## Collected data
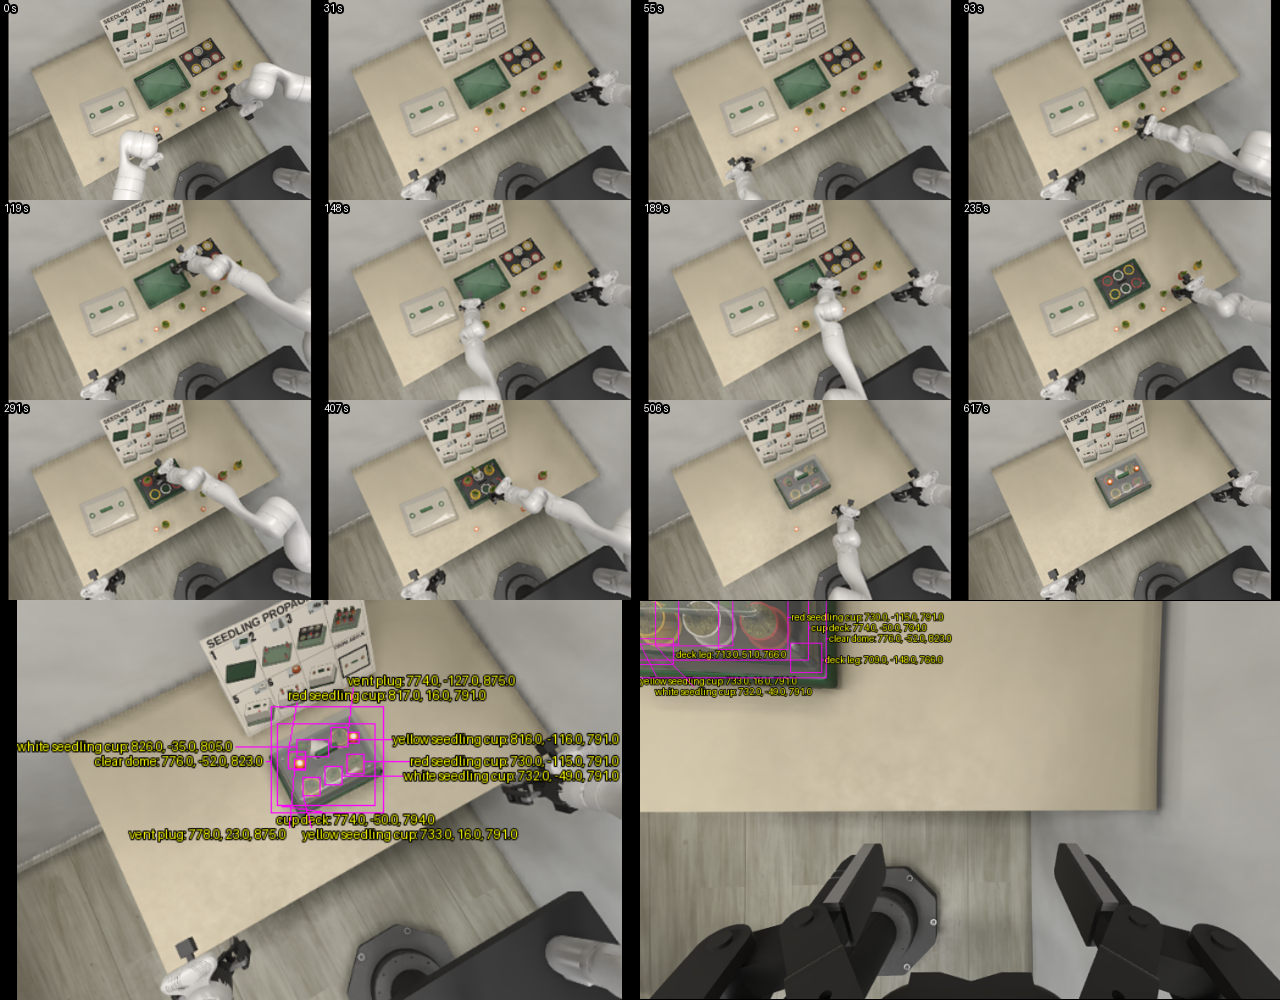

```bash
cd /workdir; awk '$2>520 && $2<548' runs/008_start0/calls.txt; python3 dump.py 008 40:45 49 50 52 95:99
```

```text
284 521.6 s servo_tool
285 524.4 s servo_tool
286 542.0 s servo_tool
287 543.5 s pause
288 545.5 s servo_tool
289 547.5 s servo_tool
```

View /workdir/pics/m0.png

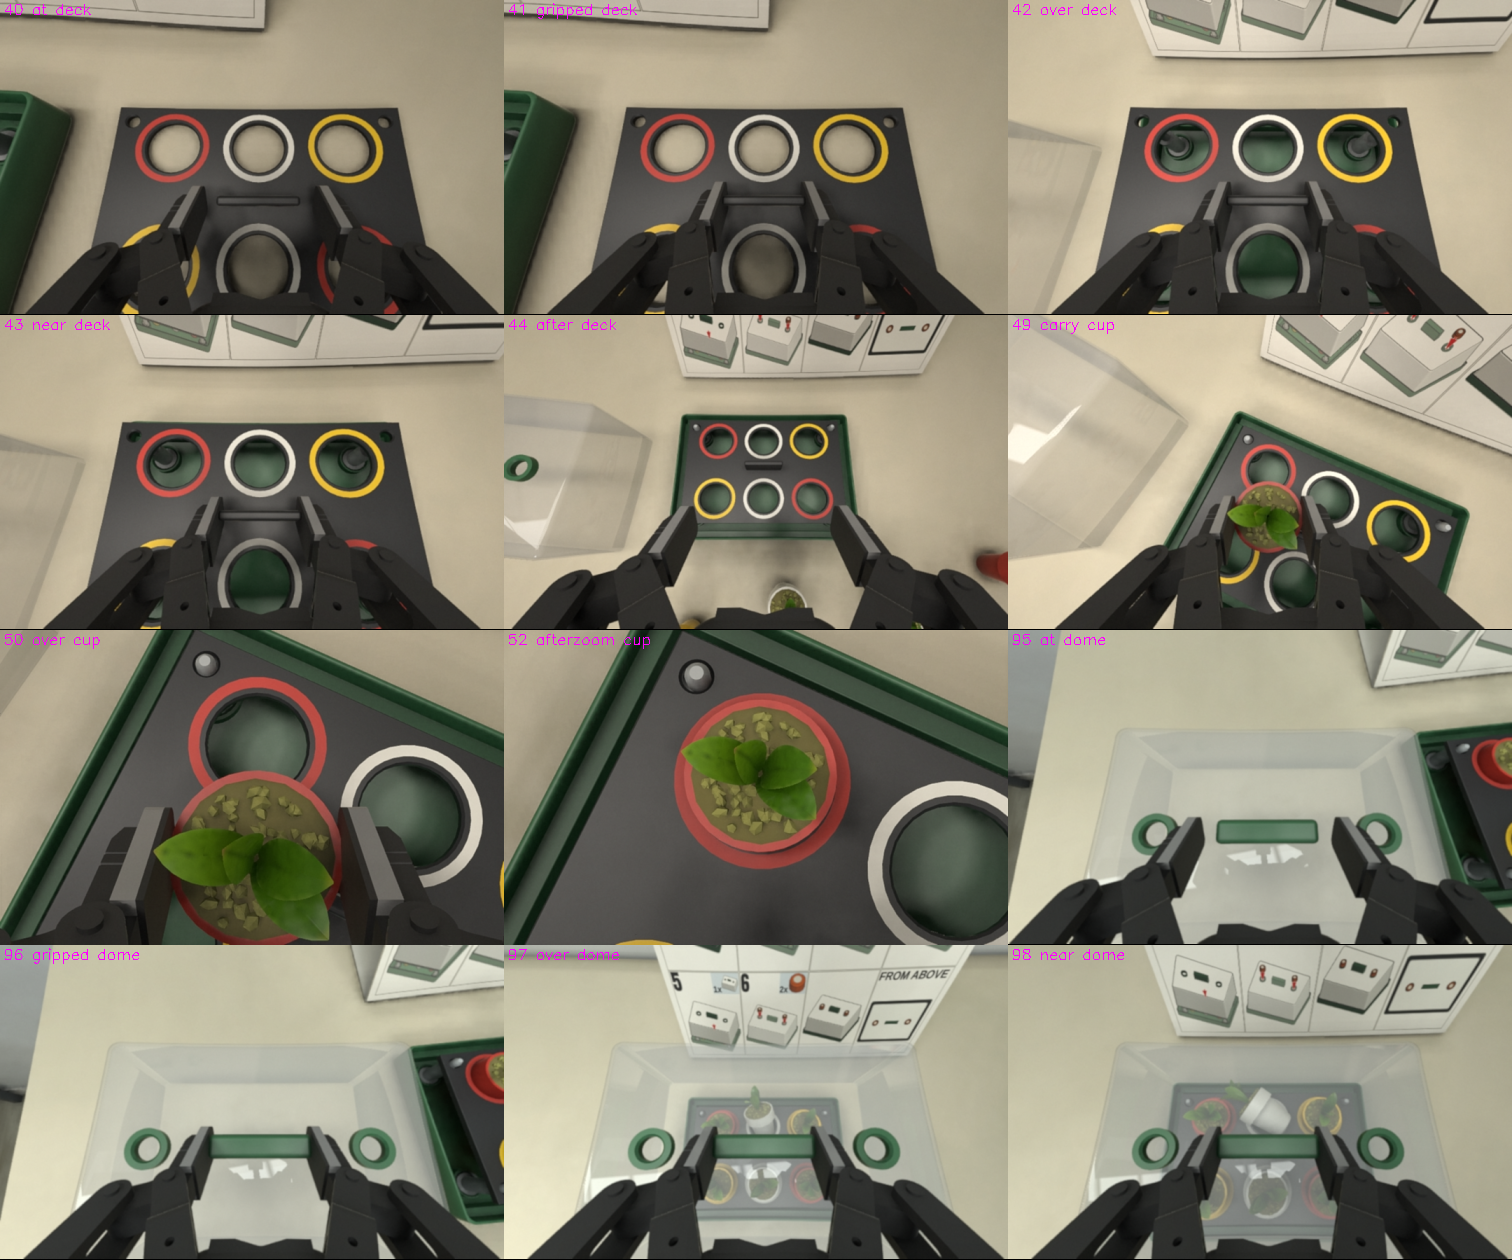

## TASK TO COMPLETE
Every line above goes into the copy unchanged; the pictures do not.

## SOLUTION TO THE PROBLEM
```bash
cd /workdir; awk '$2>520 && $2<548' runs/008_start0/calls.txt; python3 dump.py 008 40:45 49 50 52 95:99
```

```text
284 521.6 s servo_tool
285 524.4 s servo_tool
286 542.0 s servo_tool
287 543.5 s pause
288 545.5 s servo_tool
289 547.5 s servo_tool
```

View /workdir/pics/m0.png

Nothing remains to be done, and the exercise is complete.